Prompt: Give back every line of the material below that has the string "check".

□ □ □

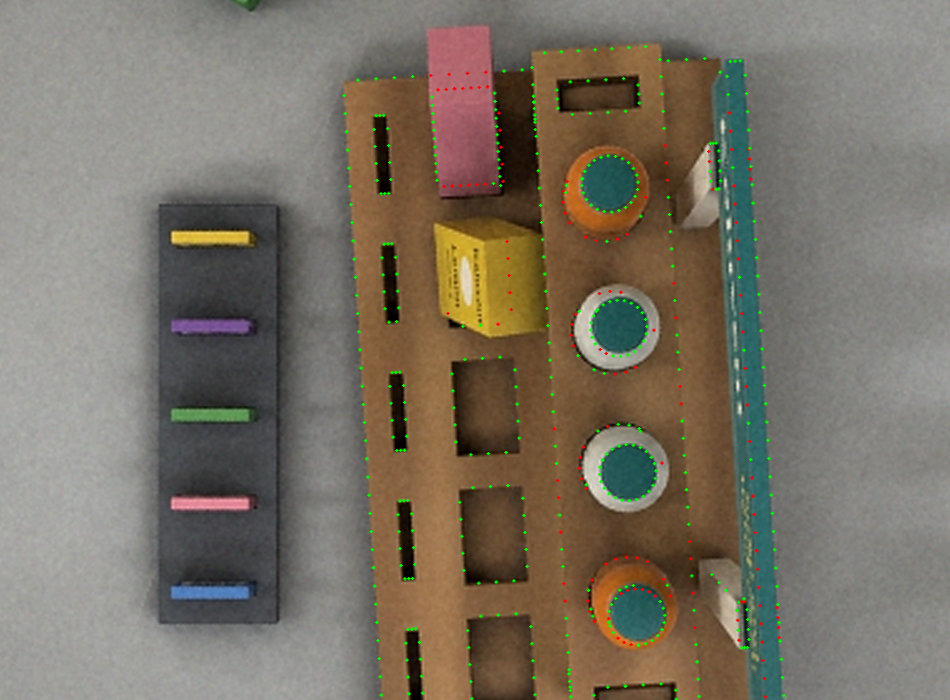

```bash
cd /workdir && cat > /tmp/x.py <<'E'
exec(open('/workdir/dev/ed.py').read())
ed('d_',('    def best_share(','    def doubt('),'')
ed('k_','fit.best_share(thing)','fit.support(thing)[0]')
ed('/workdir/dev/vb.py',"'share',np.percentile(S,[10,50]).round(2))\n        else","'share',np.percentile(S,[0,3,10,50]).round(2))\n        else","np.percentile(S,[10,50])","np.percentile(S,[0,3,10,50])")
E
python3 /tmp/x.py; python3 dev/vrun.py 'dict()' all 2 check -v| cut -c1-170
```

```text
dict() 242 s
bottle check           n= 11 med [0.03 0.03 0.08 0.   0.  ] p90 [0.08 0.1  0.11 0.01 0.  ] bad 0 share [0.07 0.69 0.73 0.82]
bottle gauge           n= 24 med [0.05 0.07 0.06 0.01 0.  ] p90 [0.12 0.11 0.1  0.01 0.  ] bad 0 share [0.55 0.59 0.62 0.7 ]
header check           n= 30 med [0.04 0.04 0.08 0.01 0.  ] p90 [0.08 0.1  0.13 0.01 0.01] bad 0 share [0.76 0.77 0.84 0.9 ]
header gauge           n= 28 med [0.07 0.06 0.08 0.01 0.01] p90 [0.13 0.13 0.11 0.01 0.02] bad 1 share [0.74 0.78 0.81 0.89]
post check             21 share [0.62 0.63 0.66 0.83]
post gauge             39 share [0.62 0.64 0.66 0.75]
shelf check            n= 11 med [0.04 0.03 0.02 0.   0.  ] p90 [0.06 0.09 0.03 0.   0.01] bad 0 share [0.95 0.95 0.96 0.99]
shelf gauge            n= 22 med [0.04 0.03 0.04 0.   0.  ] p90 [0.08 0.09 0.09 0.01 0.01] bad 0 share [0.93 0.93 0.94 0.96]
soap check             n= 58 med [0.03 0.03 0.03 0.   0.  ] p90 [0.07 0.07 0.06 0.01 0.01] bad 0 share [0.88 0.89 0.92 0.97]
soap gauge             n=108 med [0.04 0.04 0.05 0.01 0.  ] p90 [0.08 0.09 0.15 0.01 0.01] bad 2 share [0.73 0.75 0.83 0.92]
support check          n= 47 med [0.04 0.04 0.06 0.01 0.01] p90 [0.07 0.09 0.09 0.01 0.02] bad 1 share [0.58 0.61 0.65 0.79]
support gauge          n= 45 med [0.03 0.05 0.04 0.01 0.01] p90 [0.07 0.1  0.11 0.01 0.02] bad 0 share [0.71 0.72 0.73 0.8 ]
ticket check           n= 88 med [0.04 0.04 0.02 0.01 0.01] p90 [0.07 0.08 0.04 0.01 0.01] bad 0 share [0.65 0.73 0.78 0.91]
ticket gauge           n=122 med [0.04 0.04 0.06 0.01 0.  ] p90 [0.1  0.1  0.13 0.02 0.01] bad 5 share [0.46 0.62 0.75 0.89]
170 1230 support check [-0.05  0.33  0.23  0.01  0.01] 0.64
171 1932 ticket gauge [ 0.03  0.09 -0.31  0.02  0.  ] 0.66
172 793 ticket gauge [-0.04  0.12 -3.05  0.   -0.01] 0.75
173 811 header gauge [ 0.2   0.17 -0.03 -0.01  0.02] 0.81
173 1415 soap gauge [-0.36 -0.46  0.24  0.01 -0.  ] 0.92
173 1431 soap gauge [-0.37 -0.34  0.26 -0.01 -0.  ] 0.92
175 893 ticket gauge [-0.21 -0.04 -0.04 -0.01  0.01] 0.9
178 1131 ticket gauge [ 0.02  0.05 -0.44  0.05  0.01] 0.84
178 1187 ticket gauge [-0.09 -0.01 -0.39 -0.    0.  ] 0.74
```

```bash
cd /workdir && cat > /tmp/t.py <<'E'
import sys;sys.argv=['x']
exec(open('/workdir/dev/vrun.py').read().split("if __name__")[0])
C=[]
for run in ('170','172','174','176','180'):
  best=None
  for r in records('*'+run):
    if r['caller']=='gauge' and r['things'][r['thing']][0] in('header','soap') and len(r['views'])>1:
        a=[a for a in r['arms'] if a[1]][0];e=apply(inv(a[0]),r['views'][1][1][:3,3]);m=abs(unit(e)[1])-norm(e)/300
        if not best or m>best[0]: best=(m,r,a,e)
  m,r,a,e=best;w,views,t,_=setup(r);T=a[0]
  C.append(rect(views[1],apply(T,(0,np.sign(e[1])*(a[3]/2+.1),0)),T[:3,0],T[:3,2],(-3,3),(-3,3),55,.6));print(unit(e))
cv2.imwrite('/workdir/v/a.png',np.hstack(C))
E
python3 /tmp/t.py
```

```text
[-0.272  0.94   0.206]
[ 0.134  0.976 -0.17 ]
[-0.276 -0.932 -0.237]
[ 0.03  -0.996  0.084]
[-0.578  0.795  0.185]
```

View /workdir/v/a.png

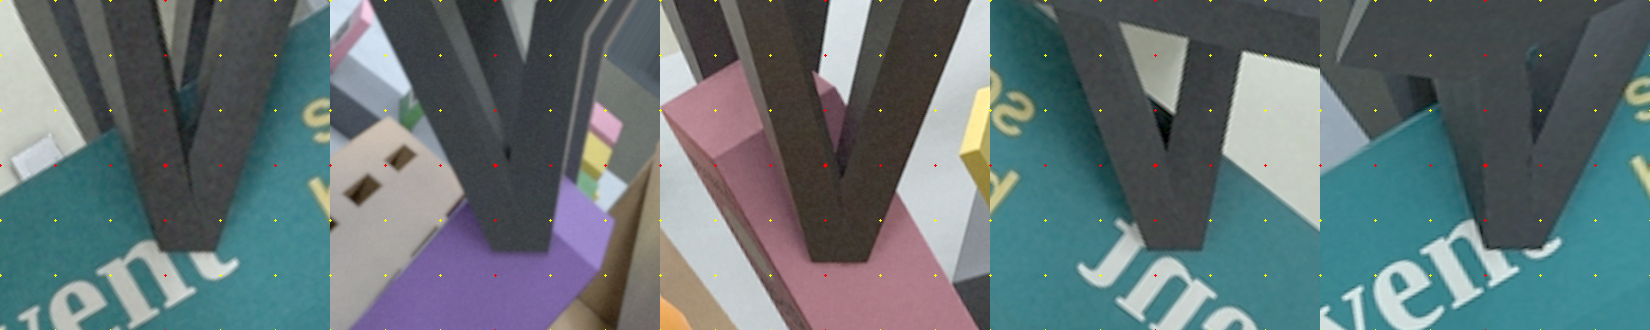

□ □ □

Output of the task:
python3 /tmp/x.py; python3 dev/vrun.py 'dict()' all 2 check -v| cut -c1-170
bottle check           n= 11 med [0.03 0.03 0.08 0.   0.  ] p90 [0.08 0.1  0.11 0.01 0.  ] bad 0 share [0.07 0.69 0.73 0.82]
header check           n= 30 med [0.04 0.04 0.08 0.01 0.  ] p90 [0.08 0.1  0.13 0.01 0.01] bad 0 share [0.76 0.77 0.84 0.9 ]
post check             21 share [0.62 0.63 0.66 0.83]
shelf check            n= 11 med [0.04 0.03 0.02 0.   0.  ] p90 [0.06 0.09 0.03 0.   0.01] bad 0 share [0.95 0.95 0.96 0.99]
soap check             n= 58 med [0.03 0.03 0.03 0.   0.  ] p90 [0.07 0.07 0.06 0.01 0.01] bad 0 share [0.88 0.89 0.92 0.97]
support check          n= 47 med [0.04 0.04 0.06 0.01 0.01] p90 [0.07 0.09 0.09 0.01 0.02] bad 1 share [0.58 0.61 0.65 0.79]
ticket check           n= 88 med [0.04 0.04 0.02 0.01 0.01] p90 [0.07 0.08 0.04 0.01 0.01] bad 0 share [0.65 0.73 0.78 0.91]
170 1230 support check [-0.05  0.33  0.23  0.01  0.01] 0.64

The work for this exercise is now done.